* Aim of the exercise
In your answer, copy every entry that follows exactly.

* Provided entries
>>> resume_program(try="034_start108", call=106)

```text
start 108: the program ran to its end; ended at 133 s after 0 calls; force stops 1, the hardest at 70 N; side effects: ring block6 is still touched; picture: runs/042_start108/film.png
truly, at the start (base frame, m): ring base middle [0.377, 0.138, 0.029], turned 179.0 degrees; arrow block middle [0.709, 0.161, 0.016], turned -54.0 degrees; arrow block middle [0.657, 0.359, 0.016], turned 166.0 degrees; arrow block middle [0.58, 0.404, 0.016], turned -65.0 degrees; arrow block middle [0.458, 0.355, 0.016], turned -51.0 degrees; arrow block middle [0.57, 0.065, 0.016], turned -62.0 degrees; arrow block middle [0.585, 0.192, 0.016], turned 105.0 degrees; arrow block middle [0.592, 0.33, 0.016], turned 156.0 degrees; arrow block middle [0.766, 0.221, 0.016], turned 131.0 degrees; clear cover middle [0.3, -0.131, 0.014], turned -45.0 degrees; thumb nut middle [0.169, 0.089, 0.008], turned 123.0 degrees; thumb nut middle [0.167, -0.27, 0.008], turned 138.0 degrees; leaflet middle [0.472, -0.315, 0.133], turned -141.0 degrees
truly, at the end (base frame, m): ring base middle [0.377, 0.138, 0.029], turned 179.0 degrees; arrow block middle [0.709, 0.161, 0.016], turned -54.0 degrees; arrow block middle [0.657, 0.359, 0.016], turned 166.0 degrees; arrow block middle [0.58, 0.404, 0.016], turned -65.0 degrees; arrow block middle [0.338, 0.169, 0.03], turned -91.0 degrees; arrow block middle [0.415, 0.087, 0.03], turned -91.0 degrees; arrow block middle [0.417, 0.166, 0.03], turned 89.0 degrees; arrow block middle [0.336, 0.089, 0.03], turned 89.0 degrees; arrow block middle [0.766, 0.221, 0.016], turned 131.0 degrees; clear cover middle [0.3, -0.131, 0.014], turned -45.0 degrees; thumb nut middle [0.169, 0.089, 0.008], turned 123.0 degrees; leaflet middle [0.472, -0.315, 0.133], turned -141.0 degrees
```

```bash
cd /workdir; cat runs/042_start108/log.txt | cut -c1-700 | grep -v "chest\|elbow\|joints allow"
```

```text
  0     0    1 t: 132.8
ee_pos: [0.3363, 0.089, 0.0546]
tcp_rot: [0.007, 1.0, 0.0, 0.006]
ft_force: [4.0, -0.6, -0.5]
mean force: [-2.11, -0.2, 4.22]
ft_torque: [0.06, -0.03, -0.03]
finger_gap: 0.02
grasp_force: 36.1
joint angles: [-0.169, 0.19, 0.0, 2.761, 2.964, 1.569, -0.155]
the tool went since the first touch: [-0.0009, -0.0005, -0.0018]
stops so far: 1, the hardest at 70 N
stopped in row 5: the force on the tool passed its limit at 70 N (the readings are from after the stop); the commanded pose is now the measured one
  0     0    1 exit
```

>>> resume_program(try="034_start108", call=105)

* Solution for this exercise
>>> resume_program(try="034_start108", call=106)

```text
start 108: the program ran to its end; ended at 133 s after 0 calls; force stops 1, the hardest at 70 N; side effects: ring block6 is still touched; picture: runs/042_start108/film.png
truly, at the start (base frame, m): ring base middle [0.377, 0.138, 0.029], turned 179.0 degrees; arrow block middle [0.709, 0.161, 0.016], turned -54.0 degrees; arrow block middle [0.657, 0.359, 0.016], turned 166.0 degrees; arrow block middle [0.58, 0.404, 0.016], turned -65.0 degrees; arrow block middle [0.458, 0.355, 0.016], turned -51.0 degrees; arrow block middle [0.57, 0.065, 0.016], turned -62.0 degrees; arrow block middle [0.585, 0.192, 0.016], turned 105.0 degrees; arrow block middle [0.592, 0.33, 0.016], turned 156.0 degrees; arrow block middle [0.766, 0.221, 0.016], turned 131.0 degrees; clear cover middle [0.3, -0.131, 0.014], turned -45.0 degrees; thumb nut middle [0.169, 0.089, 0.008], turned 123.0 degrees; thumb nut middle [0.167, -0.27, 0.008], turned 138.0 degrees; leaflet middle [0.472, -0.315, 0.133], turned -141.0 degrees
truly, at the end (base frame, m): ring base middle [0.377, 0.138, 0.029], turned 179.0 degrees; arrow block middle [0.709, 0.161, 0.016], turned -54.0 degrees; arrow block middle [0.657, 0.359, 0.016], turned 166.0 degrees; arrow block middle [0.58, 0.404, 0.016], turned -65.0 degrees; arrow block middle [0.338, 0.169, 0.03], turned -91.0 degrees; arrow block middle [0.415, 0.087, 0.03], turned -91.0 degrees; arrow block middle [0.417, 0.166, 0.03], turned 89.0 degrees; arrow block middle [0.336, 0.089, 0.03], turned 89.0 degrees; arrow block middle [0.766, 0.221, 0.016], turned 131.0 degrees; clear cover middle [0.3, -0.131, 0.014], turned -45.0 degrees; thumb nut middle [0.169, 0.089, 0.008], turned 123.0 degrees; leaflet middle [0.472, -0.315, 0.133], turned -141.0 degrees
```

```bash
cd /workdir; cat runs/042_start108/log.txt | cut -c1-700 | grep -v "chest\|elbow\|joints allow"
```

```text
  0     0    1 t: 132.8
ee_pos: [0.3363, 0.089, 0.0546]
tcp_rot: [0.007, 1.0, 0.0, 0.006]
ft_force: [4.0, -0.6, -0.5]
mean force: [-2.11, -0.2, 4.22]
ft_torque: [0.06, -0.03, -0.03]
finger_gap: 0.02
grasp_force: 36.1
joint angles: [-0.169, 0.19, 0.0, 2.761, 2.964, 1.569, -0.155]
the tool went since the first touch: [-0.0009, -0.0005, -0.0018]
stops so far: 1, the hardest at 70 N
stopped in row 5: the force on the tool passed its limit at 70 N (the readings are from after the stop); the commanded pose is now the measured one
  0     0    1 exit
```

>>> resume_program(try="034_start108", call=105)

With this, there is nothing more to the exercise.